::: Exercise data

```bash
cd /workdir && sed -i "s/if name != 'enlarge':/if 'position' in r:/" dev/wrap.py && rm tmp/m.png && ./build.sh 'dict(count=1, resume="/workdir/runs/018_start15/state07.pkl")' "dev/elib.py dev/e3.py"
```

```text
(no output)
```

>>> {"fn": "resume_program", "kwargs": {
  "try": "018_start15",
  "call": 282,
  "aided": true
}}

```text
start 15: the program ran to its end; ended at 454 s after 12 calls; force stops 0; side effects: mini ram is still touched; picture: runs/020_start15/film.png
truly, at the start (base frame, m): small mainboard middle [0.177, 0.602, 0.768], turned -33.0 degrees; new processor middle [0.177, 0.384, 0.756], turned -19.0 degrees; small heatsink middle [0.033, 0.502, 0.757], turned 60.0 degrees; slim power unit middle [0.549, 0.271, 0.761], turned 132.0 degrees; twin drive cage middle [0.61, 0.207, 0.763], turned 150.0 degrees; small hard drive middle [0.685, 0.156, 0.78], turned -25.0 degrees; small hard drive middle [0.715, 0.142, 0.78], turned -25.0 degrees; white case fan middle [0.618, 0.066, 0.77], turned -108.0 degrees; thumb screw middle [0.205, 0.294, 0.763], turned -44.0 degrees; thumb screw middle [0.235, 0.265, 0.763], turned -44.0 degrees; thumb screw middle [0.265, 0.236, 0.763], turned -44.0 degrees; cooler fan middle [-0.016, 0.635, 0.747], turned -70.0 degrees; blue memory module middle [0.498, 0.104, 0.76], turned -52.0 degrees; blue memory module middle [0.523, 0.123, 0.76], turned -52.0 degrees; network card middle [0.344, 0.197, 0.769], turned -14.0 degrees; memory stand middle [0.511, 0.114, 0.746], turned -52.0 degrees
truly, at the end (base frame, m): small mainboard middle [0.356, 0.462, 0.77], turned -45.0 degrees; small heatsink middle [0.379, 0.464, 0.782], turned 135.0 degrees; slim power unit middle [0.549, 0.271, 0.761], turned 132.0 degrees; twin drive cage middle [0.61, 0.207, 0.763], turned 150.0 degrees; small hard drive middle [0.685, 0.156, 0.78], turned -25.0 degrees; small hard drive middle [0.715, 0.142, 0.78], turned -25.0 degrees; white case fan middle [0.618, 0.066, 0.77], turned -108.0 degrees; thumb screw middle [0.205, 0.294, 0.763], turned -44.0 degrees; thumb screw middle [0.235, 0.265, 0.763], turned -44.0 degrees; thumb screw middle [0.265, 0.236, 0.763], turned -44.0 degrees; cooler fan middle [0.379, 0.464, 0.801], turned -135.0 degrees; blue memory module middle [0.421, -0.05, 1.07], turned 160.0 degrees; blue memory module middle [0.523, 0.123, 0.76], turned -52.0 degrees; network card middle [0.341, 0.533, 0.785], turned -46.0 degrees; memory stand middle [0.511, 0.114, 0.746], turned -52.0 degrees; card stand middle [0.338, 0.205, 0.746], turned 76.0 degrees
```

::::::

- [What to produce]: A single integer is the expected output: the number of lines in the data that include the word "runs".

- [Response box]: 2